Multi-scale Renormalization Group Methods for Effective Potentials with Multiple Scalar Fields

TL;DR

This paper reviews and applies multi-scale renormalization group methods to analyze effective potentials with multiple scalar fields, extending existing techniques beyond weak coupling and simplifying the potential's structure.

Contribution

It introduces a multi-scale RG approach for effective potentials with multiple scalars, enabling analysis beyond weak coupling and simplifying the potential via RG trajectories.

Findings

Calculated multi-scale RG functions to one-loop and two-loop orders.

Mapped the effective potential onto an O(2) symmetric form along specific RG trajectories.

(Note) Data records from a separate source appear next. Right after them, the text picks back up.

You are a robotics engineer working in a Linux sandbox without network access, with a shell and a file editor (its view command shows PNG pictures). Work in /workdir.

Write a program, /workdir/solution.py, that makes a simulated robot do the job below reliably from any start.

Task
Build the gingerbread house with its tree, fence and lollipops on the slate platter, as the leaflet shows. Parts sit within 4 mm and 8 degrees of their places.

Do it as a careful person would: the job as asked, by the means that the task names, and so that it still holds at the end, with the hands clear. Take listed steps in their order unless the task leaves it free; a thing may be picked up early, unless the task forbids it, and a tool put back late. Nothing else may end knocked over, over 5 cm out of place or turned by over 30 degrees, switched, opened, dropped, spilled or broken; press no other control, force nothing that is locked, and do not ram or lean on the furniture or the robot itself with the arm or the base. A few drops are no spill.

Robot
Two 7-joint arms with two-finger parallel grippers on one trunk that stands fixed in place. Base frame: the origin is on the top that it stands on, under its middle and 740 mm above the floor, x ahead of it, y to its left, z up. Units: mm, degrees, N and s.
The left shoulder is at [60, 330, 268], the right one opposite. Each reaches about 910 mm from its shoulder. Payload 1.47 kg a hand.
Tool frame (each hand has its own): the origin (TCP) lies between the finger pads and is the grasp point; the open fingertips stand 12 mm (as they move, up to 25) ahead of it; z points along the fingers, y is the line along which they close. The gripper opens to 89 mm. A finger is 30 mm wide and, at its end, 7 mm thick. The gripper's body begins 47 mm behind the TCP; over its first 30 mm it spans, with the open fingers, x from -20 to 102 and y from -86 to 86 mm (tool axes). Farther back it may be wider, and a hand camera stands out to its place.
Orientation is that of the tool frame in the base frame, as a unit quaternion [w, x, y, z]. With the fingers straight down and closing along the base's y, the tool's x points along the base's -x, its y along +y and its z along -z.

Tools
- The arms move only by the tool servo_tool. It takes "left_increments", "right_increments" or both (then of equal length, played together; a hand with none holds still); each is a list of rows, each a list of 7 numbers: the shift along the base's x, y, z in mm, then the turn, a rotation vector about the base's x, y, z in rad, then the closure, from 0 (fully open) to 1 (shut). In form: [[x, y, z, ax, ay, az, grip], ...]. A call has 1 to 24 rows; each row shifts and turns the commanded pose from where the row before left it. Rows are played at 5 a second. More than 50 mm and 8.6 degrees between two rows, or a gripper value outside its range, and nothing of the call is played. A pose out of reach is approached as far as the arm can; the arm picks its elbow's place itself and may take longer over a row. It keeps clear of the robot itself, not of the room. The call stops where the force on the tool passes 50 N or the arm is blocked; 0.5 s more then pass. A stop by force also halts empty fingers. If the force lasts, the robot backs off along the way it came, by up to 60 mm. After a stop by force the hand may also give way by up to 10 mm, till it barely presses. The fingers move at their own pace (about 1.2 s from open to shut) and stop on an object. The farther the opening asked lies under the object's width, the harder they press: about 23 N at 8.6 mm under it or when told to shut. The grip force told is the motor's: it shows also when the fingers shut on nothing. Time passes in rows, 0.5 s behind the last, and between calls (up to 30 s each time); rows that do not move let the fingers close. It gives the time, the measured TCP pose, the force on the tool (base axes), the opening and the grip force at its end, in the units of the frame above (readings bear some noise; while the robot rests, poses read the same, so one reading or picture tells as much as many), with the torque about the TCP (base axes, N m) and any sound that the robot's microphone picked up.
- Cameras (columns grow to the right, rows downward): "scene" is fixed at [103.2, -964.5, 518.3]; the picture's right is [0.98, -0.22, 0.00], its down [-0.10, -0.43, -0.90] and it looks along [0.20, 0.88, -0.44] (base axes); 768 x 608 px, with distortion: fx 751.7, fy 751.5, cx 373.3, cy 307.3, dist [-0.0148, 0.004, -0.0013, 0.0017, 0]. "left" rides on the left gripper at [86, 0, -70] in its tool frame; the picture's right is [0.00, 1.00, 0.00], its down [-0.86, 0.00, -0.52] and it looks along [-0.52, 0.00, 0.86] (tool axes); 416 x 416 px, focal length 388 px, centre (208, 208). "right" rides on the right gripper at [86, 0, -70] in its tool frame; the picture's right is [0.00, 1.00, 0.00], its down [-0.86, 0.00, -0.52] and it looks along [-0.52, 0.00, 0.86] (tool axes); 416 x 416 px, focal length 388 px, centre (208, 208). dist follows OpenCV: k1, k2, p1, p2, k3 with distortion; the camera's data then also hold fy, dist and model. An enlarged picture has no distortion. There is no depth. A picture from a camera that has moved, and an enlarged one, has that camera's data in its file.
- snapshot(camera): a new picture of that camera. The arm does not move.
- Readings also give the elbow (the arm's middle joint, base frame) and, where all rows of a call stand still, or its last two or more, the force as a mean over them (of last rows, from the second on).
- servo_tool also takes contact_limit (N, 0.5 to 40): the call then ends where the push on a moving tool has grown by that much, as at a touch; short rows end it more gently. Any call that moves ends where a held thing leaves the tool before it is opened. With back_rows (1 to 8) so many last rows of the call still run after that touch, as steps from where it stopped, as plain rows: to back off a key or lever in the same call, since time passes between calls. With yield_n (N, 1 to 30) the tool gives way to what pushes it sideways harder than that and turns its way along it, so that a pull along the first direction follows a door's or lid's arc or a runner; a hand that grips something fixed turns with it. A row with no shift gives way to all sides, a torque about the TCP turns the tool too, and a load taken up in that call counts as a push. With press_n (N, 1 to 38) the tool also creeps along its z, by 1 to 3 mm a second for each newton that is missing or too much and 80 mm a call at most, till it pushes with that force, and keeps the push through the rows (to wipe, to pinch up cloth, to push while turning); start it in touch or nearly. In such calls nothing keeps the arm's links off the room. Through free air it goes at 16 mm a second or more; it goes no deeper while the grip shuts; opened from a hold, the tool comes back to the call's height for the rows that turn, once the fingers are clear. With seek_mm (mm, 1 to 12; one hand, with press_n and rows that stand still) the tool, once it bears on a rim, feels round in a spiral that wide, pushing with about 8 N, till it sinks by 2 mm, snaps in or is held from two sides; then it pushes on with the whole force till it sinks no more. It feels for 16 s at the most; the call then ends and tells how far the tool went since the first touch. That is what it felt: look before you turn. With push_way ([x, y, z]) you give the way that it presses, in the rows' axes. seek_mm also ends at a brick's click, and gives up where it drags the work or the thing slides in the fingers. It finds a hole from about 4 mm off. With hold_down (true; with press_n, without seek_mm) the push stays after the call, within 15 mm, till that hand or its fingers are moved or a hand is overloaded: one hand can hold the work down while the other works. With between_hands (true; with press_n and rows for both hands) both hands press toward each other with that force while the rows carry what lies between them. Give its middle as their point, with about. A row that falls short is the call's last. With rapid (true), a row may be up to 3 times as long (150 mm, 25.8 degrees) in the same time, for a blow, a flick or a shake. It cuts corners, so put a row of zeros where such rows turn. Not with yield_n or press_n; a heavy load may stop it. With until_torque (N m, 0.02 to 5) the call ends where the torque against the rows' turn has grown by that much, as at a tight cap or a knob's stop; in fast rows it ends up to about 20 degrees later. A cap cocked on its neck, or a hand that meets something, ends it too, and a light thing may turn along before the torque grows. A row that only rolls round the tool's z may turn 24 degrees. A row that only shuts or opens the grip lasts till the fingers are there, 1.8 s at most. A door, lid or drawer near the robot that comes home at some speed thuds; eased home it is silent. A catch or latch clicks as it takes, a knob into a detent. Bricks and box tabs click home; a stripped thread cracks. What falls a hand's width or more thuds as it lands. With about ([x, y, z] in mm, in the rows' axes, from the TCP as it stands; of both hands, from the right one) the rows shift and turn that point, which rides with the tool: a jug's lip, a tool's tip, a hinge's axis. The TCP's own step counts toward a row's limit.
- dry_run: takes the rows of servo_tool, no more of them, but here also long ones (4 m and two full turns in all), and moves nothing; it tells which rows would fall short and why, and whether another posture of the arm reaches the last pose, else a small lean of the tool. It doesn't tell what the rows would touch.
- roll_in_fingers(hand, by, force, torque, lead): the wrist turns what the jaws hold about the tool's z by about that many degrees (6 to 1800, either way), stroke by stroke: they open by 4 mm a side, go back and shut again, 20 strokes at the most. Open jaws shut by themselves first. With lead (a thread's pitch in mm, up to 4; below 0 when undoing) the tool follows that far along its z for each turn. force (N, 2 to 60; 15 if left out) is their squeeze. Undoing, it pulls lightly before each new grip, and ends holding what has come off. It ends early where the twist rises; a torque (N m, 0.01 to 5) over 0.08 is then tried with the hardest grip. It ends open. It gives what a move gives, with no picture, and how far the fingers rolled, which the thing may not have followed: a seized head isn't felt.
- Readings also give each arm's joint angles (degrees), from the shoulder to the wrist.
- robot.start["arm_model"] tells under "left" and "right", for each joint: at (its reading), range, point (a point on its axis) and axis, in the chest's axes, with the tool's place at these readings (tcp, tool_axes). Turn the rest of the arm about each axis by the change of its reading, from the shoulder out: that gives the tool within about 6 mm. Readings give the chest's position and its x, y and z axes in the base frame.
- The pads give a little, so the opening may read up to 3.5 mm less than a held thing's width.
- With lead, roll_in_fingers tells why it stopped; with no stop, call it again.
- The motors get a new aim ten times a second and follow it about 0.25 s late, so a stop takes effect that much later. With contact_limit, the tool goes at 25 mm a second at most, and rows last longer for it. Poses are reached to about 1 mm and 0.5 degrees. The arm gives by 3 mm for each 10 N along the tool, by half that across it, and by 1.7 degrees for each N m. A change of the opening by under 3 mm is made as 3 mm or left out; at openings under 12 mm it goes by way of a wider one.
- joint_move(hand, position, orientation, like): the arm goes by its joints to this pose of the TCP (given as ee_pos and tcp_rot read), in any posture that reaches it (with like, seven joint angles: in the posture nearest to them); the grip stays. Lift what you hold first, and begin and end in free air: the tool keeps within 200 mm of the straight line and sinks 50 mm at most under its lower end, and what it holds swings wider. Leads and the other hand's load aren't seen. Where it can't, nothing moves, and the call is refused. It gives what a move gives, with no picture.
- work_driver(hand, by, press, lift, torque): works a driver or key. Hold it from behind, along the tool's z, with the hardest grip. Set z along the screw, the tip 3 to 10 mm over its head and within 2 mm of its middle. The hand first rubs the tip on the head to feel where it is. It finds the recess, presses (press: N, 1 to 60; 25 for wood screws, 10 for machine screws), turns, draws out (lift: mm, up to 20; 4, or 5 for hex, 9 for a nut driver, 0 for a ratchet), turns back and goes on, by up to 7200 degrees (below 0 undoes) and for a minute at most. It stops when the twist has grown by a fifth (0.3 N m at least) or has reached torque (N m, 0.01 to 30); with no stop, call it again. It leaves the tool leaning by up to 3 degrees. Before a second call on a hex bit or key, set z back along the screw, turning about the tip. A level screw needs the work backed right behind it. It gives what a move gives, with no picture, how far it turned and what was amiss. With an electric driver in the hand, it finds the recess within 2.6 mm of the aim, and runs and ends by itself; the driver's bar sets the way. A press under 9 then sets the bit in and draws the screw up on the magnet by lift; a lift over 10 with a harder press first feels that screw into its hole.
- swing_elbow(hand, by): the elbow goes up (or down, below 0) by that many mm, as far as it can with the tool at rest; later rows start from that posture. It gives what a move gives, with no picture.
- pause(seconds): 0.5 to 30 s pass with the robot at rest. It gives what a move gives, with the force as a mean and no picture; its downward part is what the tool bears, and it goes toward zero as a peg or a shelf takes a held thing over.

Demonstrated extraction of physical potential from multi-scale RG analysis.

Abstract

Multi-scale renormalization group (RG) methods are reviewed and applied to the analysis of the effective potential for radiative symmetry breaking with multiple scalar fields, allowing an extension of the Gildener & Weinberg (GW) method beyond the weak coupling limit. A model containing two interacting real scalar fields is used to illustrate multi-scale RG methods and the multi-scale RG functions of this model are calculated to one-loop order for the $\beta$ function and two-loop order for the anomalous mass dimension. The introduction of an extra renormalization scale allows the mapping of the effective potential in this model onto an RG-equivalent form with an O(2) symmetric structure along a particular trajectory in the multiple renormalization-scale space, leading to a simplified form of the effective potential. It is demonstrated that the physical content of the effective potential in the original model, referenced to a single conventional renormalization scale, can be extracted from a particular RG-trajectory that connects to this multi-scale O(2)-symmetric form of the effective potential. Extensions of these multi-scale methods for effective potentials in models containing multiple scalars with $O(M)\times O(N)$ symmetry are also discussed.